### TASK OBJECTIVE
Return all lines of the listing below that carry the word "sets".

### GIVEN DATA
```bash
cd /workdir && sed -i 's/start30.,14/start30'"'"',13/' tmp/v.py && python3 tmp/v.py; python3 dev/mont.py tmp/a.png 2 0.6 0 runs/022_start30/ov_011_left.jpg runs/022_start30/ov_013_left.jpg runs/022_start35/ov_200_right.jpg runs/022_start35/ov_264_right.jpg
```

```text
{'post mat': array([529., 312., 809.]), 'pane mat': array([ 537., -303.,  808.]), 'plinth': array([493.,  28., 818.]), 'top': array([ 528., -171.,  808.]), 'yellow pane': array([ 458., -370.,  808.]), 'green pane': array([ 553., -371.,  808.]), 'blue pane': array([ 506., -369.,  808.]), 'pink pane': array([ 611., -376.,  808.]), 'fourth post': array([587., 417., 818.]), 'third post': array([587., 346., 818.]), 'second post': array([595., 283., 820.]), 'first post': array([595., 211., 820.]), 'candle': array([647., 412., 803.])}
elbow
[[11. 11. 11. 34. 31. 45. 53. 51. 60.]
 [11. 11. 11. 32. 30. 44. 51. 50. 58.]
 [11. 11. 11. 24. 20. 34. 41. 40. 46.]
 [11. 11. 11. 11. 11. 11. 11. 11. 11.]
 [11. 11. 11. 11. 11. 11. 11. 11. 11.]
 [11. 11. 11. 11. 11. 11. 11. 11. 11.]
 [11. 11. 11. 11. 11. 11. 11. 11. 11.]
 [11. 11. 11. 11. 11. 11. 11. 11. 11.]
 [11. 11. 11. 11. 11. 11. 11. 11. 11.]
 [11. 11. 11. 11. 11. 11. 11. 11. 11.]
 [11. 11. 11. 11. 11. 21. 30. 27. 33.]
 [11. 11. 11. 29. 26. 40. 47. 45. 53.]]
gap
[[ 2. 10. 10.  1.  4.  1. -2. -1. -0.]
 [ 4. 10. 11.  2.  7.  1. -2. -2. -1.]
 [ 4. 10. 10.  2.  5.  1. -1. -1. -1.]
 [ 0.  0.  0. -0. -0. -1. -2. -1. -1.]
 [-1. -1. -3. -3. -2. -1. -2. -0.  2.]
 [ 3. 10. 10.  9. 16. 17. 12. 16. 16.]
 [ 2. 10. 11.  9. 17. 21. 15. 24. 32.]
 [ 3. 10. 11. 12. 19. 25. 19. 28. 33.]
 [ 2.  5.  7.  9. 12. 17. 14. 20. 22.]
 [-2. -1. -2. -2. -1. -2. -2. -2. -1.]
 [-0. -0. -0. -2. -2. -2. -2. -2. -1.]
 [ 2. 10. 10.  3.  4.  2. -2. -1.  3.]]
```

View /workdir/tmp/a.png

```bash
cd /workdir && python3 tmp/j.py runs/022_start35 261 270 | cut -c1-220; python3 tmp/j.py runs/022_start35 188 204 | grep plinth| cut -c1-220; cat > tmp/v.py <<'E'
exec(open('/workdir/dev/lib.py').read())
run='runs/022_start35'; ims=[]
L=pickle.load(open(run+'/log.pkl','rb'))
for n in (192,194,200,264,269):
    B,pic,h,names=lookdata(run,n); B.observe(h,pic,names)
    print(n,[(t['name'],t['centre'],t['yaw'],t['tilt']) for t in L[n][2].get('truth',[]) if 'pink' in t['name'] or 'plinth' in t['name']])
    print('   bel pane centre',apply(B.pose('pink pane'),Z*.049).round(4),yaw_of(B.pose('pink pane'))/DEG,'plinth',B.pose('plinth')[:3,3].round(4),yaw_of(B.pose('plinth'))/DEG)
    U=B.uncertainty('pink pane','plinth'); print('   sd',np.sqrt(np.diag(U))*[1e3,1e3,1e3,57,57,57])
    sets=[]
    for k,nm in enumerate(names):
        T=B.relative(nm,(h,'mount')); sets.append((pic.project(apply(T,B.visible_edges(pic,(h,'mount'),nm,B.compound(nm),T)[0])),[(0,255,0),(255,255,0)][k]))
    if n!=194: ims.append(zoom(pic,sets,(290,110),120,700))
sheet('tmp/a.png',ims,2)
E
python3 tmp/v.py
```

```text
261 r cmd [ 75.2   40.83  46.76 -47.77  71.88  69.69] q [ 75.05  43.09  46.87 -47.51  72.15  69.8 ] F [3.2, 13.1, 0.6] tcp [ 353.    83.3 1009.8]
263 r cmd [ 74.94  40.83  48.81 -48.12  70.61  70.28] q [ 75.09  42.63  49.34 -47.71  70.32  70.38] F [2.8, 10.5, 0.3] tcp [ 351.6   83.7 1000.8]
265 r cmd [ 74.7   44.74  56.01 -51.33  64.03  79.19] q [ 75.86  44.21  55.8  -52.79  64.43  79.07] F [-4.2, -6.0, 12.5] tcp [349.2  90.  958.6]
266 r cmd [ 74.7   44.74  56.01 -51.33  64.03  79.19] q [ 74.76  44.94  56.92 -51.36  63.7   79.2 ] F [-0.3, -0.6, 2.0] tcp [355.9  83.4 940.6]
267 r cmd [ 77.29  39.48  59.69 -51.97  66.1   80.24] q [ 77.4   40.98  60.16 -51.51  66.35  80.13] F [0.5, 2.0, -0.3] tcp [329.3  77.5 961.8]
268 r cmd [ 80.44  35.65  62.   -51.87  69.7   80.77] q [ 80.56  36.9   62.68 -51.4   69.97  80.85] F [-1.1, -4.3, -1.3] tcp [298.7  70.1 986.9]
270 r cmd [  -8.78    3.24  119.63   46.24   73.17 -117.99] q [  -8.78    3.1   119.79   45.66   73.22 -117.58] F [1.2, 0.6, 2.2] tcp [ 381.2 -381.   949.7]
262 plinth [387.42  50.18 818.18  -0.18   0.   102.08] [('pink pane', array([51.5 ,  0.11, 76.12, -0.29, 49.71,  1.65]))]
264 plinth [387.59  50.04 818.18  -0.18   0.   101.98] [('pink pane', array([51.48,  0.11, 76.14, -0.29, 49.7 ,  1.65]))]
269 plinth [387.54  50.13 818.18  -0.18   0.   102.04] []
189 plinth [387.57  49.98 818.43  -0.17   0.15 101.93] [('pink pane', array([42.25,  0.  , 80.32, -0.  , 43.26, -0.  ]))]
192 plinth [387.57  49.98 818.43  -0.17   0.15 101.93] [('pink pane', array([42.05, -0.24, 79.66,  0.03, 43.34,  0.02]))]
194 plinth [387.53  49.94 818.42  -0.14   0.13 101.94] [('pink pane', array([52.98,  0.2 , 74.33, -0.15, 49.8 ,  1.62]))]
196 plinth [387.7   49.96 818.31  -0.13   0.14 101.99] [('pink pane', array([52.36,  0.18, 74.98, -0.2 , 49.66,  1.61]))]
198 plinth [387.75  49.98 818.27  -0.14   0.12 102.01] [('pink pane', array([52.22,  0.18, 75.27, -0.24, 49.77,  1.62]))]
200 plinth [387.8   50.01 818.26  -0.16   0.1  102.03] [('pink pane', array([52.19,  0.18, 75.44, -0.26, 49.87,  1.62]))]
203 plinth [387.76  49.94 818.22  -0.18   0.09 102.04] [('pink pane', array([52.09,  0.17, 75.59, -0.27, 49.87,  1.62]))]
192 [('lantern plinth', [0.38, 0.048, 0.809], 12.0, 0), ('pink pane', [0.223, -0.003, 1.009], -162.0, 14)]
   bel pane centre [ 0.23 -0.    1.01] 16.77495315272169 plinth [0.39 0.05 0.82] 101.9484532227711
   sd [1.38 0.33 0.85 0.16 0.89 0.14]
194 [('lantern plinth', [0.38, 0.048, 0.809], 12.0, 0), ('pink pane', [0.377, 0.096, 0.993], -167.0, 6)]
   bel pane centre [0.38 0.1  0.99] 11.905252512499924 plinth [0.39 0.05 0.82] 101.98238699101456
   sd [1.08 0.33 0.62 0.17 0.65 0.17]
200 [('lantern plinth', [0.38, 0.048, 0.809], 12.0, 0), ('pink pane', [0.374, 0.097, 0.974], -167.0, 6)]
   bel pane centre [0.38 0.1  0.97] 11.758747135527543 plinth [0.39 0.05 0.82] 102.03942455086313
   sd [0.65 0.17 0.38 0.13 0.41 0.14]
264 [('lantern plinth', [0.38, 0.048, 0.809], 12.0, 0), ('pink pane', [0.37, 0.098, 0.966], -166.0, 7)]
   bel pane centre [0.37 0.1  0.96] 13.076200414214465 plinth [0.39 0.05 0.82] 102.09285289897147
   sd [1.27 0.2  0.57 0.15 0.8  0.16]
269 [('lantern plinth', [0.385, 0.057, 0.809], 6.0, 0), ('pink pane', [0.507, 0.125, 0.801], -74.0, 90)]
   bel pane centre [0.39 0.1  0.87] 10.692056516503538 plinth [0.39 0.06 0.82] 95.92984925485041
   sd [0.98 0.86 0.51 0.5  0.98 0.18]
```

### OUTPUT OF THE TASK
    sets=[]
        T=B.relative(nm,(h,'mount')); sets.append((pic.project(apply(T,B.visible_edges(pic,(h,'mount'),nm,B.compound(nm),T)[0])),[(0,255,0),(255,255,0)][k]))
    if n!=194: ims.append(zoom(pic,sets,(290,110),120,700))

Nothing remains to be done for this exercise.